Erwin Olaf was driven by the power of storytelling and the emotion images can provoke. He overcame initial controversy through sheer mastery of the medium, solidifying himself as one of the most important visual artists to emerge from Holland. On his death, the Dutch royal family issued a statement mourning the nation’s loss of “a unique, exceptionally talented photographer and a great artist”. His legacy is a momentous body of work which challenged societal norms and continually asked the question first posed to him by his photography tutor: “What is normal?”.
Erwin Olaf was born in Hilversum in the Netherlands in 1959. He was first recognised internationally in 1988 after winning the Young European Photographer of the Year Award for his series Chessmen.
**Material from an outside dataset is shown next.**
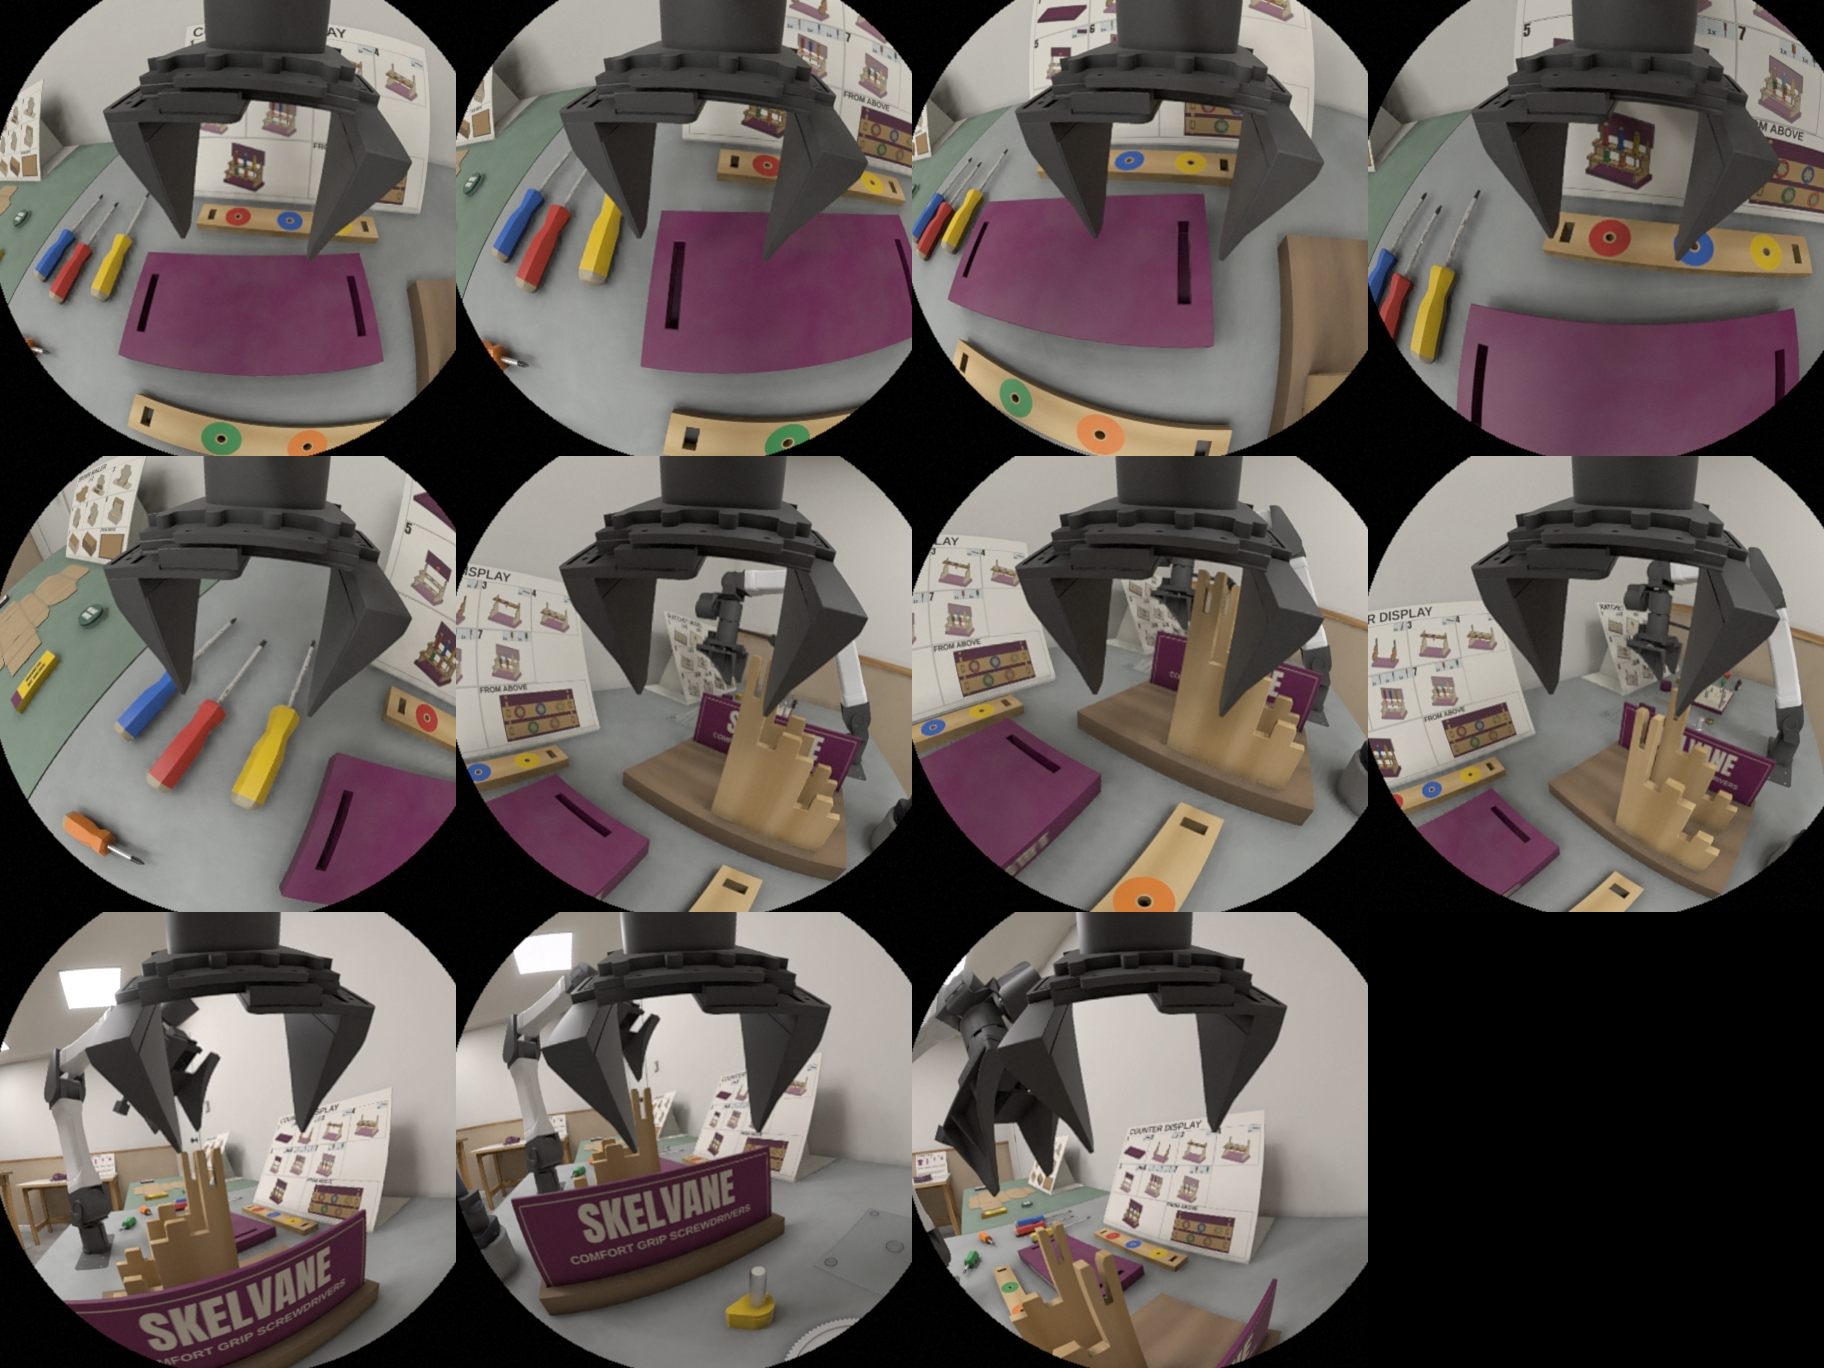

Olaf’s bold approach to photography earned him commissions from Louis Vuitton, Vogue, and the Rijksmuseum amongst many others. In addition to many international awards over the course of his career, his work is held in many private and public collections internationally including, amongst others, the Rijksmuseum in Amsterdam, the Fonds National d’Art Contemporain in Paris, the Museum Ludwig in Cologne, the Pushkin Museum in Moscow or the Art Progressive Collection in the United States. Olaf has been subject of solo exhibitions at Kunsthalle München, Germany; the Suwon Museum of Art, Suwon, Korea; National Taiwan Museum of Fine Arts, Taichung City, Taiwan and Centro Cultural De La Villa, Madrid, Spain.
In March 2023 Majesty the King Willem-Alexander and Her Majesty Queen Máxima of The Netherlands presented Erwin Olaf with the Medal of Honor for Art and Science from the House Order of Orange at Noordeinde Palace in The Hague. Erwin Olaf passed away in 2023 in Leide, The Netherlands.